The monalisa.inp file is following:

 

toplevel{
      interface = $embed_big
      export energyonly
}

structure  monalisa.car # Default structure file format in MonaLisa (see

run {
  single
}

define embed_big " embed{
# linker information
input_format = merged
# atom -- hostatom -- clusteratom -- distance to cluster

linker {
  H   145   33   0.953
  H   147   34   0.953
  H   149   35   0.953
  H   150   36   0.953
  H   148   105   0.953
  H   146   106   0.953
  H   152   107   0.953
  H   151   108   0.953
  H   190   113   0.953
  H   189   114   0.953
  H   192   115   0.953
  H   191   116   0.953
  H   194   117   0.953
  H   193   118   0.953
  H   196   119   0.953
  H   195   120   0.953
  H   214   125   0.953
  H   215   127   0.953
  H   214   128   0.953
  H   212   133   0.953
  H   178   134   0.953
  H   213   135   0.953
  H   177   136   0.953
  H   209   138   0.953
  H   210   139   0.953
  H   127   215   1.455

 }

    cluster_atoms = $cluster_big
    hi_cluster{
        interface $orca
        export keywords = $keywords_mp2
        #interface $orca
    }
    lo_cluster{
        interface $orca
        export keywords = $keywords_pbe
    }
    lo_host{
        interface $vasp
    }
}
"

#orca interface
define orca " orca{
    program = module load ORCA.401;/apps/ORCA/4.0.1/orca energy.inp >energy.out; module unload ORCA.401
    fullcommand = true
        charge = 0  # default charge
        multiplicity = 1 # default multiplicity
        nprocs = 1  # default number of processors
        maxcore = 14000 # maximal memory (in MB)
}
"

#vasp interface
define vasp "vasp{
     program = mpirun /apps/VASP/5.2.12/vasp_gamma_cd #mpirun /apps/VASP/5.2.12/vasp+D #mpirun /apps/VASP/5.2.12/vasp_gamma_cd
     read_energy = ./OUTCAR
}"

define cluster_big  "33,34,35,36,73,74,75,76,77,78,79,80,89,90,91,92,93,94,95,96,105,106,107, 108,113,114,115,116,117,118,119,120,125,126,127,128,131,132,133,134,135,136 ,138,139,141,142,181,182,183,184,185,186,187,188,201,202,203,204,205,206,207, 215,216,217,218,219,220,221,222,223,224,225,226,227,228,"
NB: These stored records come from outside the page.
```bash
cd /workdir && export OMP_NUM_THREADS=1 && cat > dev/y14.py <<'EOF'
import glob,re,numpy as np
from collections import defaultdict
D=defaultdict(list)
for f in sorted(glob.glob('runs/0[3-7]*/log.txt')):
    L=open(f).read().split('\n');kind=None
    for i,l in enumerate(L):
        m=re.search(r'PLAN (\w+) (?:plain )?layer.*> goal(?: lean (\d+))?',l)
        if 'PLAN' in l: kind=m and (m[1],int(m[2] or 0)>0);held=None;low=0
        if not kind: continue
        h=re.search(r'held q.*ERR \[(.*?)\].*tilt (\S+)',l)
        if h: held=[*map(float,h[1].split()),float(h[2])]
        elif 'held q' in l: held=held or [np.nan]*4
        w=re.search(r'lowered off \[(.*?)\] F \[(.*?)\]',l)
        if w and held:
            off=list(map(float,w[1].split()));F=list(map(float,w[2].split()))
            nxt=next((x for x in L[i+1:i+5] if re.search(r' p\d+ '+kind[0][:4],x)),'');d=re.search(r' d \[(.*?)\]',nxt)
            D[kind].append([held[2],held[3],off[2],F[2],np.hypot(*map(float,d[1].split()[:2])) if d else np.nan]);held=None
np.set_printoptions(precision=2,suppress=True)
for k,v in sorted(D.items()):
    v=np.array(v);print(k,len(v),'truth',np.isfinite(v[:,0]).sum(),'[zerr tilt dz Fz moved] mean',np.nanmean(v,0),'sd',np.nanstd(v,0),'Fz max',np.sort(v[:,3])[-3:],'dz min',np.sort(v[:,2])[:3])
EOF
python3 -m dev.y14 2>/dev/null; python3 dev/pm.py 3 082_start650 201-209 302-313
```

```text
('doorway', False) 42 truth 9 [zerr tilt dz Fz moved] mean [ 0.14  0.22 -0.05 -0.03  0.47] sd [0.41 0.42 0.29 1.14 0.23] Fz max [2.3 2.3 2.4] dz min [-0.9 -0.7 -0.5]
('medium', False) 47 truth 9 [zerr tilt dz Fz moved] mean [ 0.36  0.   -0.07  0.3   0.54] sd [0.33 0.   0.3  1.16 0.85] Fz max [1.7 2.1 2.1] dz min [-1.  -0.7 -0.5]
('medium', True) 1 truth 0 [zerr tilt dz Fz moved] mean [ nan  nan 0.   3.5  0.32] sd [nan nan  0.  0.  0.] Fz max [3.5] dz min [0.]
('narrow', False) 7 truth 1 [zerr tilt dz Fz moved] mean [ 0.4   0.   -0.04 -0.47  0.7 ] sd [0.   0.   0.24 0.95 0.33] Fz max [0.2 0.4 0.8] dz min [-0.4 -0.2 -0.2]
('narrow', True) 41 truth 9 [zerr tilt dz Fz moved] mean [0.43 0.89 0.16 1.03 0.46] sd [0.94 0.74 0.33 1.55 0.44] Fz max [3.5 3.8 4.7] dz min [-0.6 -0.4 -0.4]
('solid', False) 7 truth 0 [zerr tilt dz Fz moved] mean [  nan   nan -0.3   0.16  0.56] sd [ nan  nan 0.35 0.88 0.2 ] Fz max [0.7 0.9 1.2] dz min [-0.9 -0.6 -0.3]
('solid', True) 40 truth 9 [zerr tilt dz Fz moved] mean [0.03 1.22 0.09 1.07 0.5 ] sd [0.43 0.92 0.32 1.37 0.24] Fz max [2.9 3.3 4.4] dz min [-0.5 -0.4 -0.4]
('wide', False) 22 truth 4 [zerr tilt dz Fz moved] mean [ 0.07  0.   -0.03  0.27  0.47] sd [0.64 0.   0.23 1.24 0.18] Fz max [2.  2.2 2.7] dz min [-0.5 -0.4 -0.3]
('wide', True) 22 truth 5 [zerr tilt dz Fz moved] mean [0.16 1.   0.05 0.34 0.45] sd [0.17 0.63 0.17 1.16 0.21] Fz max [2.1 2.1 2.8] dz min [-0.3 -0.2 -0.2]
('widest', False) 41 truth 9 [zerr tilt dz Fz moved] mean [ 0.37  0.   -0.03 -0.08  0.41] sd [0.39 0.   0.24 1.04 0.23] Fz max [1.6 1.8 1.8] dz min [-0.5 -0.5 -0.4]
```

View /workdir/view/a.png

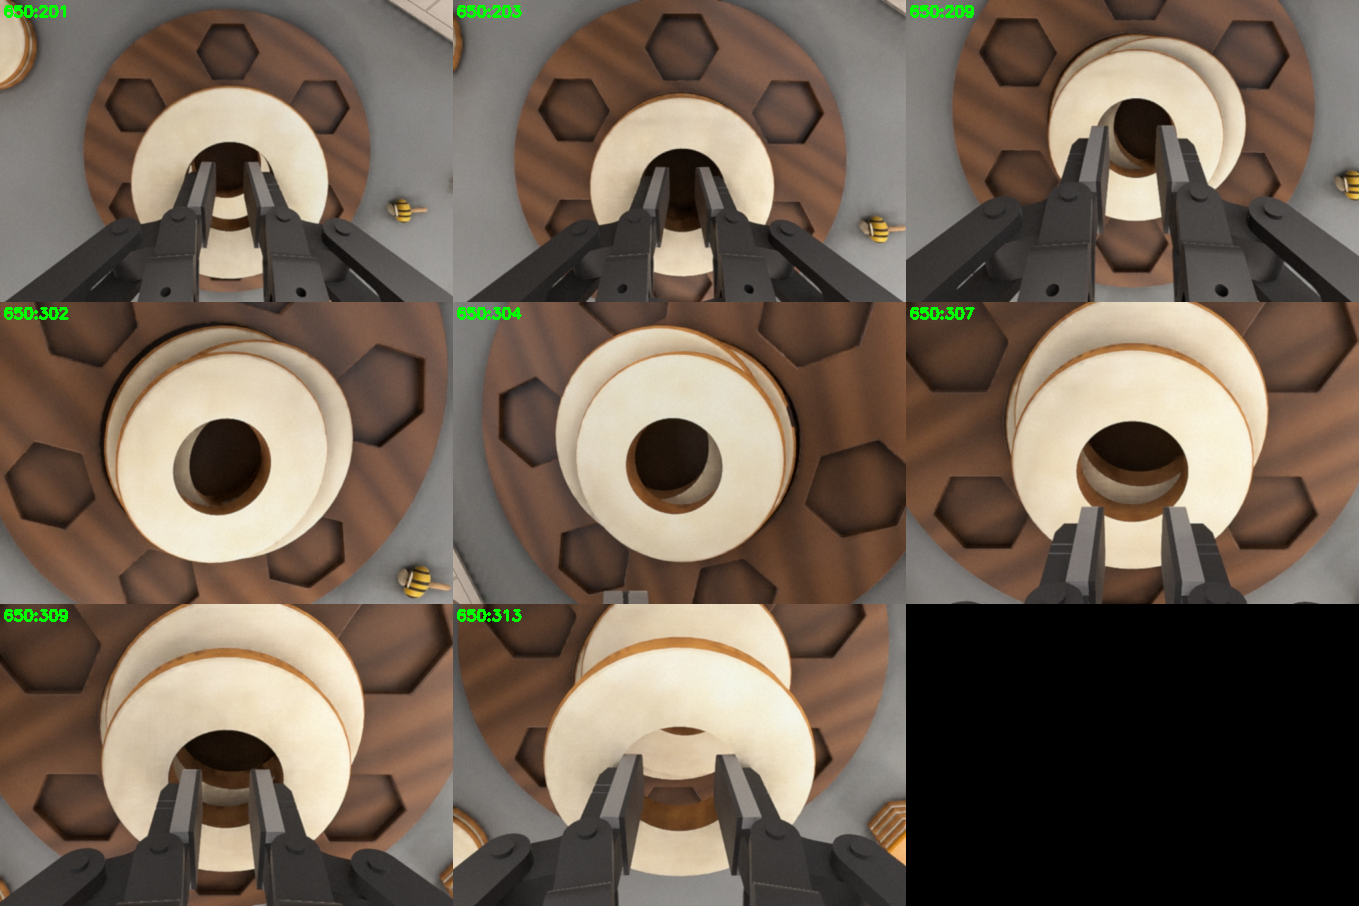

define keywords_pbe "pbe D2 def2-TZVP def2/J"
define keywords_mp2 "DLPNO-MP2 cc-pVTZ cc-pVTZ/C TightPNO TightSCF"

 

In this example we used extensively define option which introduce aliases, which replace parts of the input text started with respective $ keyword (e.g..  $vasp is effectively replaced by the whole block "vasp{....    "). This makes the input file more readable.